瑠奈の、周りの事情などどうでもいいと言わんばかりの冷淡な口調。そして自分の事すらもどうでもいいと、吐き捨てる様に泪は言い放つ。


「······初めの内は助けを乞いましたよ。だけど、どんなに泣いても叫んでも奴らはまた笑いながら、更に強い痛みを繰り返して繰り返して、助けを乞えば乞うほど痛みは酷くなっていって、結局奴らを喜ばせるだけ。だから僕が望む願いはもう一つしかない。


自分はどうすれば死ねるのか。これまで何度も死ぬ方法を考え、奴らの目を盗んでは何度も自死を試みました。でも死ねない···いえ、奴等は僕を死なせてすらくれないんです。自分達が娯楽享楽快楽と言う名の愉悦に浸る為なら、奴等は何だってやるんです」


最早実験材料の扱いを超えている。身体を蹂躙するだけでなく心すらも徹底的に蹂躙し、泪に自死をする気力すら失わせ『何も』与えない。


「···後戻りなんて出来ませんからね。もうとっくに超える所は完全に超えちゃってますし。彼女らにとって人間の醜い争いすらも娯楽なんですよ」

「······人間までも、っ!」


ルシオラの声には明確な怒りが含まれていた。異能力者だけでなく人間ですら人間として見ていない者が居る。

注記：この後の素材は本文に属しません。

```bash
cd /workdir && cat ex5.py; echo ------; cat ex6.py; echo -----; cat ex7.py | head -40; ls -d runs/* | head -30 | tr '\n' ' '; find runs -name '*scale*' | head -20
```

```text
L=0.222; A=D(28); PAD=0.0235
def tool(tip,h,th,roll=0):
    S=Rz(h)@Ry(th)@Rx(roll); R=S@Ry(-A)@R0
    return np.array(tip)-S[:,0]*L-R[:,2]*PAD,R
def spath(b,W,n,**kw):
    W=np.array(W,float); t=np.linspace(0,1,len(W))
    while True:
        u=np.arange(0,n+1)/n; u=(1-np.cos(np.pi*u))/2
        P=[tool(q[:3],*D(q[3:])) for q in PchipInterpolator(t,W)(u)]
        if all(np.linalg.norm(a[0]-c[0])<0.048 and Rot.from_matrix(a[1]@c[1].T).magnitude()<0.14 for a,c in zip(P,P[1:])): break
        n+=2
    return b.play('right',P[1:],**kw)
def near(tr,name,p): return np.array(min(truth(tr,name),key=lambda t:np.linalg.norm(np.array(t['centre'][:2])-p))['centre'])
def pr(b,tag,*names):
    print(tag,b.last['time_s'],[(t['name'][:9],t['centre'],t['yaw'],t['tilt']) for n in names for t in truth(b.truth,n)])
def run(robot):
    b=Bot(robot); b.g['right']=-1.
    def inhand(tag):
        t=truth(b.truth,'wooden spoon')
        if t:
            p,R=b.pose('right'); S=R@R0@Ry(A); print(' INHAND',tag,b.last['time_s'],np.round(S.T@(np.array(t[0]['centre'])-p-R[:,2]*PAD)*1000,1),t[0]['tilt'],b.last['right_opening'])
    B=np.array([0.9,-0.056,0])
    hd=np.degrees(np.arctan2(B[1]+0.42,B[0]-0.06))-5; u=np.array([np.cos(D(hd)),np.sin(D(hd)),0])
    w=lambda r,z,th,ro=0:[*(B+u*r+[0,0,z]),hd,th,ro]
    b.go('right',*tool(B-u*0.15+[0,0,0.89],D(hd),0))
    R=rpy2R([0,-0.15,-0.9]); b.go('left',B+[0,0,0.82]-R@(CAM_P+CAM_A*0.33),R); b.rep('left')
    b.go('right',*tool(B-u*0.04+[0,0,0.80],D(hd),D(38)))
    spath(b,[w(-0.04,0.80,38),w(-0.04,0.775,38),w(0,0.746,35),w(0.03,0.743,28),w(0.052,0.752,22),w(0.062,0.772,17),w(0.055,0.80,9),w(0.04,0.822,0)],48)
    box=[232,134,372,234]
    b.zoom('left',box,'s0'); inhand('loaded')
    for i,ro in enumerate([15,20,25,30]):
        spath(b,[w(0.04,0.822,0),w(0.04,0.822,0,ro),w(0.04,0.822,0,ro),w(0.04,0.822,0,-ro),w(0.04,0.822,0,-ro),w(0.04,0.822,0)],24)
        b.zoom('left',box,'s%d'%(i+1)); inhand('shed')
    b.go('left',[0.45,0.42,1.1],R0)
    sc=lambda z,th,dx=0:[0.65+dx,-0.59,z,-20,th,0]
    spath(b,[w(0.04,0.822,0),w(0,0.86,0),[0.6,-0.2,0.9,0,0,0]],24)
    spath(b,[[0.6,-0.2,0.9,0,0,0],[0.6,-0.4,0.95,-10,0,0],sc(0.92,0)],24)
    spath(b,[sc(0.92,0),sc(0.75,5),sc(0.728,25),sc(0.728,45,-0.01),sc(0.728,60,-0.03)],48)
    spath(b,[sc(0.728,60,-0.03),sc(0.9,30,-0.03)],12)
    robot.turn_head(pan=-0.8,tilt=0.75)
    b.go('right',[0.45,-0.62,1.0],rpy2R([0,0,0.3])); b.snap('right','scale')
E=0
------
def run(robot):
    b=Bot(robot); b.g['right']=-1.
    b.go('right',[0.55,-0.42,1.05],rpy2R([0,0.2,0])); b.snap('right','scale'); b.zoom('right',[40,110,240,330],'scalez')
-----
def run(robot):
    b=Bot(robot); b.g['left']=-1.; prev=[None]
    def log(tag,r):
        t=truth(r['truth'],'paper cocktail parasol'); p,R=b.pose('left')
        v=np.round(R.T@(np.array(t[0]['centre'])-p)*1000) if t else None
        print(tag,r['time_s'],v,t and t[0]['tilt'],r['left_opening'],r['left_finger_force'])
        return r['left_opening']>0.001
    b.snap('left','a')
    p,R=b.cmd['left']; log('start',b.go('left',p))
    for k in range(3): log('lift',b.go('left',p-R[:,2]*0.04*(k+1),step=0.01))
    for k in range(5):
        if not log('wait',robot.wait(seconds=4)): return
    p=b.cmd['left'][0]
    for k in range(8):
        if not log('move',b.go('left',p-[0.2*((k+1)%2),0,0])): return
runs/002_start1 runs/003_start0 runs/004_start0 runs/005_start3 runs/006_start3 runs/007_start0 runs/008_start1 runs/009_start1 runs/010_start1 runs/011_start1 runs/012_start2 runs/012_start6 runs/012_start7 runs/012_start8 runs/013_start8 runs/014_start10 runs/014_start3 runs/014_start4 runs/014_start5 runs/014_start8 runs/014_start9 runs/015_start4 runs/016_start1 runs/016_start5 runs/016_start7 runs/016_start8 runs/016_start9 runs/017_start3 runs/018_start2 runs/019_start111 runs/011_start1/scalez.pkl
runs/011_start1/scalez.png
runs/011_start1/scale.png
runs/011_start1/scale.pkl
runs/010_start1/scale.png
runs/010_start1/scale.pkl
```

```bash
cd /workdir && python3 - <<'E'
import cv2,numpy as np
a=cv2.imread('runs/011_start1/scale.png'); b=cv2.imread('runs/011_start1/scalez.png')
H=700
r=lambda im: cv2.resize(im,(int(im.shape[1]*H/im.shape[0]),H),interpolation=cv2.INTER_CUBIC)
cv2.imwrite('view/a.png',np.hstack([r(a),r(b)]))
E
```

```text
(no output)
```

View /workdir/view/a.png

「貴方も同じでしょう。異能力者···いえ、自分の全てを虐げた人間達が憎くて仕方がない。貴方と初めて会った時もそう言った眼をしてましたよ」


泪の正論にルシオラは言葉が出ない。自身が能力の高い異能力者であるが故に、研究所で受けた仕打ちは過酷なものだった。同じく研究所の実験台として捕らえられた力を持つ仲間達が、法すら無視した非人道な実験に耐えきれず力尽き、ゴミの様に次々と棄てられて行くのをルシオラは目の前で見てきた。


「···でも貴方は変わった。いいえ、貴方は生きている『人間』です。貴方は宇都宮の悪意に侵されていない」

「やはり」


表社会だけでなく裏の世界でも、良くも悪くも名を馳せている有名な宇都宮一族。私有の異能力研究所を持ち、噂によると異能力者を使い遺伝子操作だけでなく、不老不死などと言う余りにも人としての道を外れた研究を進めていると聞いた。


「···あの娘は僕の全てだ。あの娘だけは僕を『人間』として見てくれた。だからあの娘が笑ってくれるならそれだけで良い」


泪にとっての『全て』とは、瑠奈の事を言っているのだろう。自分を『人間』として接してくれた事を強く焼きつけていたから、初めから『自分が殺した真宮瑠奈』を偽者だと確信していたのだ。

泪は彼女の存在だけを支えに『自分の願いを叶える為』だけ、前へ進み続けているのだろう。そうまでしなければ、先程彼が語った宇都宮一族による、人を人とも思わぬ凄惨な仕打ちに耐える事など、到底不可能に近い。


「······あの娘だけはー」


泪の言葉を遮ると同時にルシオラは言い放った。